Wednesday, August 19, 2009

Haggle Rock

I just got back from shopping. Since I didn't have much of an opportunity to do it like a local (and benefit from the much lower prices), I was forced to do it in the hotel mall. Now, this mall has a Hugo Boss as you enter it, so you can only imagine the beating I took as I looked around for souvenirs and gifts for the kids.

Combine that with the fact that the kids have every sandalwood carving and marble collectible available in India, and bringing the kids back something meaningful is not the easiest of responsibilities to carry out.

I did have an idea as to what I wanted to get them. Marissa actually asked for something specific this year and Cassie is relatively easy to shop for. However, the boys present a challenge.

Ultimately, I wanted to get everyone something that was either desired or meaningful. I think I did pretty good. The problem is that all of this meaningfulness comes at a much steeper price than usual. In fact, since I didn't think I was going to have an opportunity to really shop, Angie and I discussed my coming back empty handed. We both agreed that we could do more meaningful things with the money that just bring back a bunch of crap from India.

However, that really left an empty feeling in me. I want the kids to share in the culture that I have come to know, but more importantly, I want to kids to know I am thinking about them when I am gone, and that I miss them and love them. Ultimately, it has become clear that the gift has less to do with the gift and more to do with the message it conveys, "that you're special and I was thinking about you."

So, with that, I decided I would brave the shops of the mall. I know what is in store for me when I walk through the halls - hard sells, haggling on price, and the ultimate feeling that I just got my ass handed to me. I would so much prefer to pay the asked price, but I know that isn't how you do things here, and in much of the rest of the world.

So, I shopped...trying to find everyone the perfect gift (or at least one that would be enjoyed). Justin was first. I asked for help with his and I found something pretty neat. Dylan was included in that search, and I found a really neat one, but it was $500 USD, so I continued to look. I found him a very cool substitute. Marissa was next. I knew what I wanted there, and not exactly what she asked for, I think she'll like them. Angie was last - always more difficult and more expensive than the others. I try to get her what she will like, not what I like. Cassie's was in another store so I knew I would pick it up later.

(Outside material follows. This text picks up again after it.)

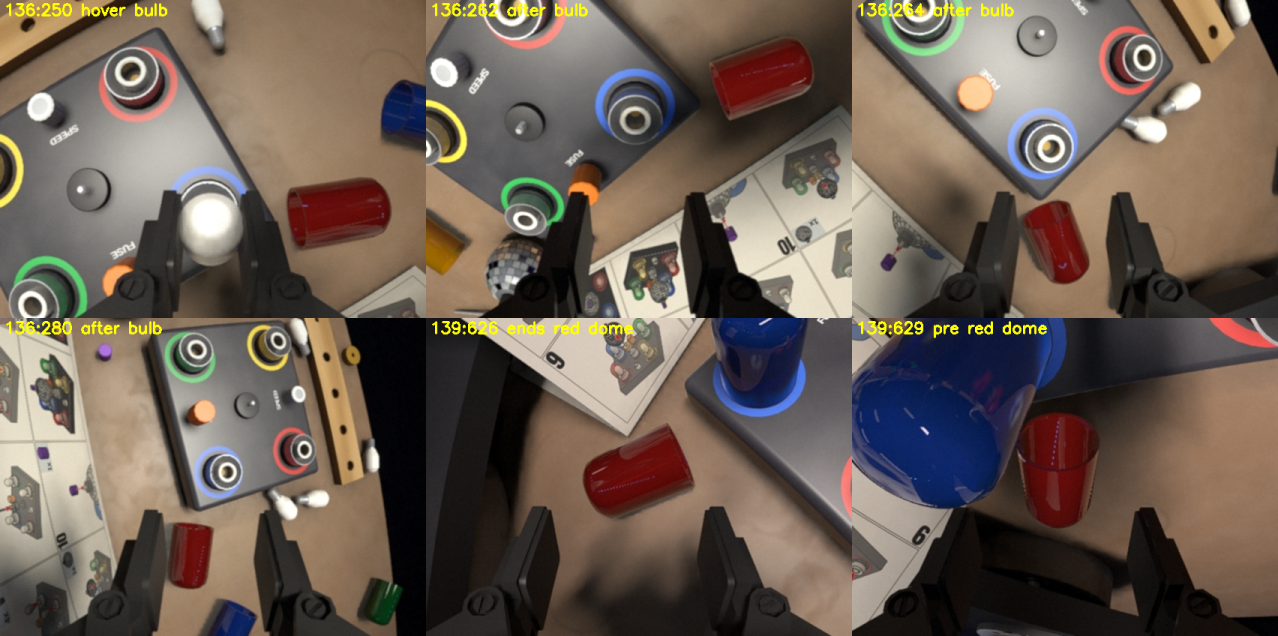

So, I have all of these gifts on the table, and the hard charging salesmen are calculating my tab. As the do this, I start preparing my act. Once they give me the total, I am going to play completely surprised and a bit put off by the amount. It's weird, I am completely at ease during a contract negotiation with a vendor, or even dressing down a vendor when necessary, but I felt my heart starting to beat harder just then. As I stated before, I do not like to haggle.

So, he gives me the amount and I am shocked!!! In fact, the shock was somewhat real. I shook my head, said I couldn't believe it was so much, and tried to make myself look like I was about to leave. He saw this and lowered the price a little. I shook my head again and gave him a counter offer. One that ultimately would have given myself a 50% discount.

He laughed and gave me some response that the discounts were already in the prices. I told him I appreciated that, but the total was too much. After some back and forth we ended up at about 75% from the original number. In the end, as they tried to sell me another item I told him to throw it in for free. He laughed again and then consented to the final price. I wasn't messing around here.

As I walked back to my hotel room, I can't help but feeling like I just got spanked. My guess is that a local would have gotten it down more, perhaps even to the original 50% that was my first counter. That's where the empty feeling comes in - that, and the fact that I have no idea how much the stuff I bought is really worth.

That being said, though, I am comforted by the fact that it isn't about the cost...

...its about the more important message.

SL

1 comment:

Unknown said...

haha. I understand how it could be uneasy trying to knock the price down. there's no way your gonna do that here in america. thanks for thinking about me over there!